Why This Matters for Spring Boot

🏭
Production Reality

Spring Boot creates thousands of objects at startup (beans, proxies, configurations). If your heap is too small, GC runs constantly and your app gets slow. If your Metaspace is too small, you get OutOfMemoryError: Metaspace. These are real production incidents — and they start with understanding JVM memory.
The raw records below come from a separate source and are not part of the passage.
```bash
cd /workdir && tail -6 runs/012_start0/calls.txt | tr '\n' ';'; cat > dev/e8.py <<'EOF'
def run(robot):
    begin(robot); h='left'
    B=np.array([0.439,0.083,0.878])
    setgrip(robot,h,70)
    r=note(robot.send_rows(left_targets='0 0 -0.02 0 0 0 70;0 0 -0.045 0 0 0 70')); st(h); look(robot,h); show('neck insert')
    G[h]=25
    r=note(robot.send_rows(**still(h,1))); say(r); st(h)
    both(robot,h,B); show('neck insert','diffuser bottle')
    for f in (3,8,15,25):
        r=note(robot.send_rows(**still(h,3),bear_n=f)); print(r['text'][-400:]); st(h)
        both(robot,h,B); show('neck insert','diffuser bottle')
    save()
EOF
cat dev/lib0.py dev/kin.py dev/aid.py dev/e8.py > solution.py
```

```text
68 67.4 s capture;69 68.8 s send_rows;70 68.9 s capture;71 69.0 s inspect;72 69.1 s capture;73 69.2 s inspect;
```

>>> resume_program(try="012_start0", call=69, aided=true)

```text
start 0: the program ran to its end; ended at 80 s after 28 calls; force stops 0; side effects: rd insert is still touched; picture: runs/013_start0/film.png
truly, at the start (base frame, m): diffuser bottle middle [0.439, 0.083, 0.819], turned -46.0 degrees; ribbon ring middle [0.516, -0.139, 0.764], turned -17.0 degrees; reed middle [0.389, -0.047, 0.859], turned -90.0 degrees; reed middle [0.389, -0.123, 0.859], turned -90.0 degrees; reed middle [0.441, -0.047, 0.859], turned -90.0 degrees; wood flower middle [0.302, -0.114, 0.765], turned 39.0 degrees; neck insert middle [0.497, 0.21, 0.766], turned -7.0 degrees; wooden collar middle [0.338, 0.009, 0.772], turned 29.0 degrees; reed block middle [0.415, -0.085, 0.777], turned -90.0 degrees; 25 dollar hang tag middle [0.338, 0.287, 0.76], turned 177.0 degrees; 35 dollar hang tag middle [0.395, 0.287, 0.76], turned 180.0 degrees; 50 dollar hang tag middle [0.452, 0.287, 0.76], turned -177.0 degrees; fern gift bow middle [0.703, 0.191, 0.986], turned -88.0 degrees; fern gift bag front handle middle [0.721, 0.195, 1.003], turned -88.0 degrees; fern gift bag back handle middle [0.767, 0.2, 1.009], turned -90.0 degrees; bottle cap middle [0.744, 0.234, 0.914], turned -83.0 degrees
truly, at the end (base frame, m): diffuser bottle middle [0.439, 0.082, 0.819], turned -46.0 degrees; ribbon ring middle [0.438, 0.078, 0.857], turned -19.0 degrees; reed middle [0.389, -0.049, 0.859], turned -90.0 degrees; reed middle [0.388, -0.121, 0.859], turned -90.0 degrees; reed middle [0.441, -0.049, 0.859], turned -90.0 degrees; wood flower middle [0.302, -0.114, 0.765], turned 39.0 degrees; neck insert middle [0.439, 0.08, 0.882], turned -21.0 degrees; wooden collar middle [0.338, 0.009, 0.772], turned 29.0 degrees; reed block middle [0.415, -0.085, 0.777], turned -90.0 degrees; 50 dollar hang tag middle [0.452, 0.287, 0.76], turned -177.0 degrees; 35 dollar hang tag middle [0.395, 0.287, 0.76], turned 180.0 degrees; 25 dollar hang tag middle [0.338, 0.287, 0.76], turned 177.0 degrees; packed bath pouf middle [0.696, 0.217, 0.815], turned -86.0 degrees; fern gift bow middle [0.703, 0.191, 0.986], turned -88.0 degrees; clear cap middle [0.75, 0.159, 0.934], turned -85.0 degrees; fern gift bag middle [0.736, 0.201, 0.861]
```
Memory Management — Heap vs Stack

Java manages two fundamentally different types of memory. Confusing them leads to memory leaks, StackOverflowError, and OutOfMemoryError — three of the most common production outages in Java applications.

Property Stack Heap
What lives here Method calls, local variables, primitive values, references All objects — new Object(), arrays, strings (interned)
Per-thread? ✅ Yes — each thread has its own stack ❌ No — shared across ALL threads
Size Fixed (default ~512KB–1MB per thread) Configurable (-Xmx flag)
Managed by JVM automatically (LIFO push/pop) Garbage Collector (GC)
What goes wrong StackOverflowError (infinite recursion) OutOfMemoryError: Java heap space
Thread safety ✅ Inherently thread-safe ❌ Requires synchronization
Speed ⚡ Very fast (pointer arithmetic) 🐢 Slower (GC overhead)
Stack vs Heap — What goes where Java
public class MemoryDemo {
    // Static fields → Method Area (Metaspace in JDK8+)
    private static final String APP_NAME = "MyApp";

    public void processOrder(int orderId) {
        // orderId → Stack (primitive, per-frame local variable)
        // orderRef → Stack (reference/pointer variable)
        // new Order(...) → Heap (actual object)
        Order order = new Order(orderId);

        // name → Stack (reference)
        // "Baljeet" → Heap (String object, possibly interned)
        String name = order.getCustomerName();

        calculateTax(order); // New frame pushed onto Stack
    } // ← Frame popped from Stack. order ref gone. Object eligible for GC.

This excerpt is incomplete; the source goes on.